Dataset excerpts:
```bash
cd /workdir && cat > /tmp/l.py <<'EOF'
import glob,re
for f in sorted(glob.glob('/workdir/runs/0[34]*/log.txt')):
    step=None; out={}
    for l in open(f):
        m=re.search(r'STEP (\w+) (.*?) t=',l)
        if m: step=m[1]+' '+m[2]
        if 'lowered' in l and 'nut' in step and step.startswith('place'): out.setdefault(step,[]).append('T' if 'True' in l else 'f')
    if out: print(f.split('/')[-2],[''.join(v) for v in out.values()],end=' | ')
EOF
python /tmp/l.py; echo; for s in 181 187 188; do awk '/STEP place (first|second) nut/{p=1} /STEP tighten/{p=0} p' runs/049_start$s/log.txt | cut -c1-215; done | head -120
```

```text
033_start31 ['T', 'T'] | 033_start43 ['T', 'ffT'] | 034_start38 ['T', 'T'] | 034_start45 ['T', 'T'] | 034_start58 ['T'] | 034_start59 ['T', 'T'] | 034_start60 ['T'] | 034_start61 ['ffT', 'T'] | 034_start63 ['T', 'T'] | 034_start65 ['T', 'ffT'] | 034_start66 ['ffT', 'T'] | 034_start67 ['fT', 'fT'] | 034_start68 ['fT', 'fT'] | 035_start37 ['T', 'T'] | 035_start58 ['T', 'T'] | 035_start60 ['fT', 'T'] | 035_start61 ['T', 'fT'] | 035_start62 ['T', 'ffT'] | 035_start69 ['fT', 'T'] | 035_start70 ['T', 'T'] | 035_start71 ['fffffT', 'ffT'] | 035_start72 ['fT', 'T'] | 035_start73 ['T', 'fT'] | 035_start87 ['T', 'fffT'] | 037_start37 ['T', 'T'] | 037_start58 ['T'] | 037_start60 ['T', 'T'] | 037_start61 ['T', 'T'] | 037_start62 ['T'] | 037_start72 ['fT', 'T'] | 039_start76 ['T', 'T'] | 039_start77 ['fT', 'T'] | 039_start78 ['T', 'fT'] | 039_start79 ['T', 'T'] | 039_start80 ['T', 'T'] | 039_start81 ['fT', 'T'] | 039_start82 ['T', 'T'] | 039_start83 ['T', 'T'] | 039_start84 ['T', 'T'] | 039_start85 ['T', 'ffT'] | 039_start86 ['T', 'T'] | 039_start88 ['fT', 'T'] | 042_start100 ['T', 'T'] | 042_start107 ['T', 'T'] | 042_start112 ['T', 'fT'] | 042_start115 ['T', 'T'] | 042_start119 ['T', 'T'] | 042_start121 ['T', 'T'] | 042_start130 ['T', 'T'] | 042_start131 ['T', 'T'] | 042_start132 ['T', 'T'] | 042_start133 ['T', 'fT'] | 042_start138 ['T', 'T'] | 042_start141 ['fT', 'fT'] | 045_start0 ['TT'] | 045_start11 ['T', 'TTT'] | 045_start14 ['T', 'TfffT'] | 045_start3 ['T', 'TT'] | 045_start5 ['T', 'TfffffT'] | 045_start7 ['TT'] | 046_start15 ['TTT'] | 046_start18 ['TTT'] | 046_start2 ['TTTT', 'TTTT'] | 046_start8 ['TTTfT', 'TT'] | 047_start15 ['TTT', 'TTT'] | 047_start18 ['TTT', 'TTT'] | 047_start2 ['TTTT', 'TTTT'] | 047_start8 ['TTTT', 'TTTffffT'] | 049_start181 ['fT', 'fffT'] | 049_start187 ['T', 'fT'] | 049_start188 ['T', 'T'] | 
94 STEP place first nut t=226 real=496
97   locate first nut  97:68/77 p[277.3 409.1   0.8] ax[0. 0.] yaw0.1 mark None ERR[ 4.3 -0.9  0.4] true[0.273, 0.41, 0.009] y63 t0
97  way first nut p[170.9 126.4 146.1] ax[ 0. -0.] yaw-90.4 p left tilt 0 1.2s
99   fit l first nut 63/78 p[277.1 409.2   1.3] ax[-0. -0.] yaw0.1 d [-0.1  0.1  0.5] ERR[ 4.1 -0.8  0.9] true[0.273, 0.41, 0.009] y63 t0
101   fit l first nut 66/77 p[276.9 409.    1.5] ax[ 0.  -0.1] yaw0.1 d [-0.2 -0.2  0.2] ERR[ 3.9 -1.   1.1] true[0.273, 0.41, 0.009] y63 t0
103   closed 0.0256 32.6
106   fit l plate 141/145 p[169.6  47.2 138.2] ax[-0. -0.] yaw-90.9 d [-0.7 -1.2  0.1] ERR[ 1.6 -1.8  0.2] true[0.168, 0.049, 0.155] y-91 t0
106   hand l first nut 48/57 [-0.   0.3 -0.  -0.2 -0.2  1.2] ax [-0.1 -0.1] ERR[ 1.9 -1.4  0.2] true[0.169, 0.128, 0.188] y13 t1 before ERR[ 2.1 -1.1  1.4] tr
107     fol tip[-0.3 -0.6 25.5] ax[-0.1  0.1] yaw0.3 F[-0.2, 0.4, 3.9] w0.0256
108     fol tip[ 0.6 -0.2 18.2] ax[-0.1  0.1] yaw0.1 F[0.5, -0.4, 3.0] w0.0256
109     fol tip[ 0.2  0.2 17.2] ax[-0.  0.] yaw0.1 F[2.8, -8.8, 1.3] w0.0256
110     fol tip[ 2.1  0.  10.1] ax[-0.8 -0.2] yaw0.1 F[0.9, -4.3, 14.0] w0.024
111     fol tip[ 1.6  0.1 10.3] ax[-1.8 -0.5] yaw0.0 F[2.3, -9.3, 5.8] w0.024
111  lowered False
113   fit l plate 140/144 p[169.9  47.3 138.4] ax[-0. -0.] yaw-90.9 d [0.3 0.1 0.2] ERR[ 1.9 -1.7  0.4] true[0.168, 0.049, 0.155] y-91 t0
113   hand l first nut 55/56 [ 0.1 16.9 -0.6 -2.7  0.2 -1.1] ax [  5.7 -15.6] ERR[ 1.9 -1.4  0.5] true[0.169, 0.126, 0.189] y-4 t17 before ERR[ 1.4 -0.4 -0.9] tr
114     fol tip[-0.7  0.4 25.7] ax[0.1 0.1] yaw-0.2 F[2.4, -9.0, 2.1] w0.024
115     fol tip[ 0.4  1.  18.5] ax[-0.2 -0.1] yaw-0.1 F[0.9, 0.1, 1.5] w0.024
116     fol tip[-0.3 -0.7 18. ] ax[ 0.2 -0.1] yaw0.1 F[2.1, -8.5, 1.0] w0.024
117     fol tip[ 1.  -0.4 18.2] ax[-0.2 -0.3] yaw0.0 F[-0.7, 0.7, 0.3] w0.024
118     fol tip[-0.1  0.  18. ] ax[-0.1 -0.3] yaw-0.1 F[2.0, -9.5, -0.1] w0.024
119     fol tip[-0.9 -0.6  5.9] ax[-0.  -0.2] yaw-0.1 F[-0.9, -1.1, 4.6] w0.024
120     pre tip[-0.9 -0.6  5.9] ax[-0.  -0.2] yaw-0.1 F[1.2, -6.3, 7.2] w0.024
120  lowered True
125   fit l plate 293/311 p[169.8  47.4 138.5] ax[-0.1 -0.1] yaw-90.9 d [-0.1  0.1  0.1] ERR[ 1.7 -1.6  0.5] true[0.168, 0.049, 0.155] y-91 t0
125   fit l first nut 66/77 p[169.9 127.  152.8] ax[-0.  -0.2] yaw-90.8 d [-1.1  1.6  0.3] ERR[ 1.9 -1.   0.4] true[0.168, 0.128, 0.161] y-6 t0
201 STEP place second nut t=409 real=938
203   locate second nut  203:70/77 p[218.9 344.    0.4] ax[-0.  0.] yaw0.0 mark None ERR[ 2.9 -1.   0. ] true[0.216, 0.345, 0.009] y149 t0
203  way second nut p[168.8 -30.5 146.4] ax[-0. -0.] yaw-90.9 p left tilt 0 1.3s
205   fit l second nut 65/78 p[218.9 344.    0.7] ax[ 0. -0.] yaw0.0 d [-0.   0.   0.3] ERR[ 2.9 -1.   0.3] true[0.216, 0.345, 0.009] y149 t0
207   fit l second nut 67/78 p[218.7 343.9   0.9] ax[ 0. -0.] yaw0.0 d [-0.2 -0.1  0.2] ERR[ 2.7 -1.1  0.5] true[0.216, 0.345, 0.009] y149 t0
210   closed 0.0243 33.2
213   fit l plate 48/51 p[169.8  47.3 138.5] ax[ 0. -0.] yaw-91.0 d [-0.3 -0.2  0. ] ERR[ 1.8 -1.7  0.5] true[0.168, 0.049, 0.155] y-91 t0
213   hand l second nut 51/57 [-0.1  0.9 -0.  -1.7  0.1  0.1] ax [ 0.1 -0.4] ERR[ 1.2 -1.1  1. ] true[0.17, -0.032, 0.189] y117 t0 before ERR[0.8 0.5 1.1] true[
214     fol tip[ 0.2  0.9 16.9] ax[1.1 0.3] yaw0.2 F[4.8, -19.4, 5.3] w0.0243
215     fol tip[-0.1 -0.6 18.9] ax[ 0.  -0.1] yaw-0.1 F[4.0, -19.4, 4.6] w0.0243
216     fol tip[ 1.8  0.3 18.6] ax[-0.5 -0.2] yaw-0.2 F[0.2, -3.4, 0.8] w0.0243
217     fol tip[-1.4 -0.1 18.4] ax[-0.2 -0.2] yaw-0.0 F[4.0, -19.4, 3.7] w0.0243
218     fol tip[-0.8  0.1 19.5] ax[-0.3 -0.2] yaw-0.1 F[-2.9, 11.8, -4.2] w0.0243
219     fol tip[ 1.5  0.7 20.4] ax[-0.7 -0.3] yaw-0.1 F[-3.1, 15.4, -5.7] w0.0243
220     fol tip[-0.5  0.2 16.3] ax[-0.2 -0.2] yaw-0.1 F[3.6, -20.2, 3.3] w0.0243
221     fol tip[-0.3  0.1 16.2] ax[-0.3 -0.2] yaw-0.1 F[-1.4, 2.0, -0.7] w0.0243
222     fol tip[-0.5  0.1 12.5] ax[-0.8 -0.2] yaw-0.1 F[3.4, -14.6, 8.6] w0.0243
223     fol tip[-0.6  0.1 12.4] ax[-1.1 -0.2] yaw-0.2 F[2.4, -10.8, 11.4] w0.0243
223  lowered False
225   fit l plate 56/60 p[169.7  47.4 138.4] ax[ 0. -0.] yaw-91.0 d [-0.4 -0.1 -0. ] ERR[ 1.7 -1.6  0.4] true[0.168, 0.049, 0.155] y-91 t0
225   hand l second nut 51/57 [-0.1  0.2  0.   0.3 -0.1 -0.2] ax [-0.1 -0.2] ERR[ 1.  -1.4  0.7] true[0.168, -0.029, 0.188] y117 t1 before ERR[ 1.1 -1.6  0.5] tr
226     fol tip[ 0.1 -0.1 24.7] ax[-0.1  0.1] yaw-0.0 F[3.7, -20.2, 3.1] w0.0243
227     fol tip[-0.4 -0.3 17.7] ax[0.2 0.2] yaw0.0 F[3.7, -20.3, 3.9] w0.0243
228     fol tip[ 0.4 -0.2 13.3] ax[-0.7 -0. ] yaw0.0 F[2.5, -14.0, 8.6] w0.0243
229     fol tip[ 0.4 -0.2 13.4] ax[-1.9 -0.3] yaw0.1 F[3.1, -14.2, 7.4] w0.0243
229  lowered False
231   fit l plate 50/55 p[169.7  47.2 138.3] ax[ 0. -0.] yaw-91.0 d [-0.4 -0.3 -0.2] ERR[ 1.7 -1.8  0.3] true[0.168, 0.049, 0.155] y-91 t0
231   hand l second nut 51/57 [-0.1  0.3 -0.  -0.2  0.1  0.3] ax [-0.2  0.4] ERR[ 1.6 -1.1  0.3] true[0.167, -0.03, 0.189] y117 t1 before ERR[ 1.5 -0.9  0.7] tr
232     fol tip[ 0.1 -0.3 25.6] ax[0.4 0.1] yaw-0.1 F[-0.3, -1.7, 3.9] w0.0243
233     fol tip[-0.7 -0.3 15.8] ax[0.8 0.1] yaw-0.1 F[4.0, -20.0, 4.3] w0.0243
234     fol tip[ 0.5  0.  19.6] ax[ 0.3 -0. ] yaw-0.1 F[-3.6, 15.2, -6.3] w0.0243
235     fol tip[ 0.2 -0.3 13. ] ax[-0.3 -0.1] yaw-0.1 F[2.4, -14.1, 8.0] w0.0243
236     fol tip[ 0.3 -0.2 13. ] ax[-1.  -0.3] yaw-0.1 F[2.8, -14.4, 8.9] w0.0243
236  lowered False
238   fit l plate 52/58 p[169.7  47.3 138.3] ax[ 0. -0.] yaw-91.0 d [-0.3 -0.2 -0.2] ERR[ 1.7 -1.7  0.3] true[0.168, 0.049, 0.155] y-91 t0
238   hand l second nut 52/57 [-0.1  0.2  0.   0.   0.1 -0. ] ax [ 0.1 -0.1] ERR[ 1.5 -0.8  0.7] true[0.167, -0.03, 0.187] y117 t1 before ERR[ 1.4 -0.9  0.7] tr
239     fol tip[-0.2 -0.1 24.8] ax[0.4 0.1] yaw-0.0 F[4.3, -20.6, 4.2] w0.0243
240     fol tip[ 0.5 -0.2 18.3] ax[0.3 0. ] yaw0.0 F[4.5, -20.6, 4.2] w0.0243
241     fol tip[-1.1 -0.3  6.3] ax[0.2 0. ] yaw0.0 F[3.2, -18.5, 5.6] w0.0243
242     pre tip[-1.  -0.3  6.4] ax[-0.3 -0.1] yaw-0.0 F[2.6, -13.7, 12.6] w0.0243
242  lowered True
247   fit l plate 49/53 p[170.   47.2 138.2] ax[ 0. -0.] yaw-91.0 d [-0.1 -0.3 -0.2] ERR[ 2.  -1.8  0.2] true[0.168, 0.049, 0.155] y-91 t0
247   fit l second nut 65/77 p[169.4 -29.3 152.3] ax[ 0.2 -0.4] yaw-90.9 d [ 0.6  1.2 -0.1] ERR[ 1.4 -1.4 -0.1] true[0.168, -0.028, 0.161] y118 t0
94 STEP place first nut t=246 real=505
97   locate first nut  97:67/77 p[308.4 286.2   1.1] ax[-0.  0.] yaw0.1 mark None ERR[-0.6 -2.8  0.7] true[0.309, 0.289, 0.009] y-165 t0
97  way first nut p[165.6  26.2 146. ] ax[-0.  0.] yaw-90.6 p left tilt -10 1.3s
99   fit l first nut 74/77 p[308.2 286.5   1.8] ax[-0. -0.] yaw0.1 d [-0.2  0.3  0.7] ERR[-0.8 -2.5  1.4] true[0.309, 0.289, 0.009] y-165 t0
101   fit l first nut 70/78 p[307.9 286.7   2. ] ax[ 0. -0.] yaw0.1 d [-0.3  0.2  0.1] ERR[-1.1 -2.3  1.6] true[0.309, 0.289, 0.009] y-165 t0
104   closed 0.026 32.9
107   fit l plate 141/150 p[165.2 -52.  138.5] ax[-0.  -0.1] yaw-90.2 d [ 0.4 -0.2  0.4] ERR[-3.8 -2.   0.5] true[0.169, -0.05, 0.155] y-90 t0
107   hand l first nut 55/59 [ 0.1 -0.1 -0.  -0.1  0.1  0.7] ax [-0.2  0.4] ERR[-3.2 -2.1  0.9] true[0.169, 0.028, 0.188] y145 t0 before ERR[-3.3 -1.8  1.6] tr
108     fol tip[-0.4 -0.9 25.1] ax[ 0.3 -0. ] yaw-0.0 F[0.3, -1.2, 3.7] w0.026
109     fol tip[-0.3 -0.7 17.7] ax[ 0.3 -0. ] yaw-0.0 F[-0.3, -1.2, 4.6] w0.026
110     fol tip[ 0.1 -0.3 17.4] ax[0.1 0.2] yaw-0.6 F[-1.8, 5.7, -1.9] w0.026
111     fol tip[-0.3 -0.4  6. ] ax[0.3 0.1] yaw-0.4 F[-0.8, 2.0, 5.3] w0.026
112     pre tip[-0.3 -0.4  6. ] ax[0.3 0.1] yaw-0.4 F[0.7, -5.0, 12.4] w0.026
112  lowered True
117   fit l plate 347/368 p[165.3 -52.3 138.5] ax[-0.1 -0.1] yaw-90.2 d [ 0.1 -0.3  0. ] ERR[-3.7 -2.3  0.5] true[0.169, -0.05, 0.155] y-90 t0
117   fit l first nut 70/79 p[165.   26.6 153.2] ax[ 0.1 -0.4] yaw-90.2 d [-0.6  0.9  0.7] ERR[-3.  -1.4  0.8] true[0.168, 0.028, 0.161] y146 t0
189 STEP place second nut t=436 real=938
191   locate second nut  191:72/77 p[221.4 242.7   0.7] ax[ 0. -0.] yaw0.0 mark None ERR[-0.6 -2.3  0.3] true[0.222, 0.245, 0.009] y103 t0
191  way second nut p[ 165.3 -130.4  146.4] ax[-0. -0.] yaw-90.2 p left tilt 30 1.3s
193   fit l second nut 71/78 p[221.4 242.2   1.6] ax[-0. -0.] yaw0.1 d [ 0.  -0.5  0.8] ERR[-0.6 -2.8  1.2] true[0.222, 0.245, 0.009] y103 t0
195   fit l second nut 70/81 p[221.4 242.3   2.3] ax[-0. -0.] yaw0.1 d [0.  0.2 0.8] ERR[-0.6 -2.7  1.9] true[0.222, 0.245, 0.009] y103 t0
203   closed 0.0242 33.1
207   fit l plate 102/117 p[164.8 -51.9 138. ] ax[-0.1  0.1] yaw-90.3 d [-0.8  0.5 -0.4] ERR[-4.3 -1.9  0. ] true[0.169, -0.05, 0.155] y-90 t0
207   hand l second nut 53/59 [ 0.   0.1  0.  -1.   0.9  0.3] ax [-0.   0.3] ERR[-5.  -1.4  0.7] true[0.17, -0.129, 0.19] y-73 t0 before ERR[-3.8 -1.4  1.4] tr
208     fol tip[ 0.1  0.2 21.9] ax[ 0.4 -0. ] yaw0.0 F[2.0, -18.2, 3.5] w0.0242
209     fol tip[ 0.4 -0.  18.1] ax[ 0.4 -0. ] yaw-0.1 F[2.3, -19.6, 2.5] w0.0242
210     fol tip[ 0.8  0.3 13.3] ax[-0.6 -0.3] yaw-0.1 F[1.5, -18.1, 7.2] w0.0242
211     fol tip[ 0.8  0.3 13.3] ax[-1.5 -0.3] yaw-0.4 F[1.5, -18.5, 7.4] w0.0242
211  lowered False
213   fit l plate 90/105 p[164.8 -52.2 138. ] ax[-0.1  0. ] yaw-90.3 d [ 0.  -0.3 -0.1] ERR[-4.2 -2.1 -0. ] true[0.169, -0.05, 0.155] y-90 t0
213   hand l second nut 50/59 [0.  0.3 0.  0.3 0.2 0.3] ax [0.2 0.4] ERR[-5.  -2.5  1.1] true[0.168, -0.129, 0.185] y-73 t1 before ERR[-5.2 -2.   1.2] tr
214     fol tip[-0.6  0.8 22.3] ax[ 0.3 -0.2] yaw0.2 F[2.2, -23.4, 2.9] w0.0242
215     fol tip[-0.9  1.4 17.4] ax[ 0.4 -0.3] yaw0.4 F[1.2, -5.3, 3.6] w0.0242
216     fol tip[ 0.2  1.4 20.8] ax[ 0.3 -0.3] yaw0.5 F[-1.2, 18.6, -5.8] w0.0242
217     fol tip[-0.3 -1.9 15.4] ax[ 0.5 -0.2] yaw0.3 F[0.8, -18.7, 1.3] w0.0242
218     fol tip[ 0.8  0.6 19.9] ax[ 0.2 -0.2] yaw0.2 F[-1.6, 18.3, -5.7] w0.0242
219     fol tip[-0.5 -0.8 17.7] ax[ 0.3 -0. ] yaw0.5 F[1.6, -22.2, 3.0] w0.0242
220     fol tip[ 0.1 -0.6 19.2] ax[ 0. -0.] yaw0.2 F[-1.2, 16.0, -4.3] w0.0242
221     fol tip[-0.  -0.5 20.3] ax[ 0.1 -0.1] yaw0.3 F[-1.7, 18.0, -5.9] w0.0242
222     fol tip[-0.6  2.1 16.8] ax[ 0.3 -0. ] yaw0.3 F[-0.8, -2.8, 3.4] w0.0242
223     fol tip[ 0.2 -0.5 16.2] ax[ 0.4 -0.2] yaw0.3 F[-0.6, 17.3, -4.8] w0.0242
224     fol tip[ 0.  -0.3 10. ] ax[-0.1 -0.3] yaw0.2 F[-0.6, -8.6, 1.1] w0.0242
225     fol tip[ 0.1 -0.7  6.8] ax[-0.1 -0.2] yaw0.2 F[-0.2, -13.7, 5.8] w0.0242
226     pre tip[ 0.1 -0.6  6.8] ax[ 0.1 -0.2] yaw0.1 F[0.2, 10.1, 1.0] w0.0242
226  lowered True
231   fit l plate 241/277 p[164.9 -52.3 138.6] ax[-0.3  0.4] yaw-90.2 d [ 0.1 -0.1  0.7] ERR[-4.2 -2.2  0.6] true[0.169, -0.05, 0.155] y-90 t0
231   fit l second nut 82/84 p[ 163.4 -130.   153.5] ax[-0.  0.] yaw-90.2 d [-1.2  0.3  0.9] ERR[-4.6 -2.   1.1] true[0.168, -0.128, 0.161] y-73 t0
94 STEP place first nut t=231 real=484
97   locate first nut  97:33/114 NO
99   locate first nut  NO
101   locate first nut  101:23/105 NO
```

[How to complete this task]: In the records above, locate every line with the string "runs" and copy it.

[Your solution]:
for f in sorted(glob.glob('/workdir/runs/0[34]*/log.txt')):
python /tmp/l.py; echo; for s in 181 187 188; do awk '/STEP place (first|second) nut/{p=1} /STEP tighten/{p=0} p' runs/049_start$s/log.txt | cut -c1-215; done | head -120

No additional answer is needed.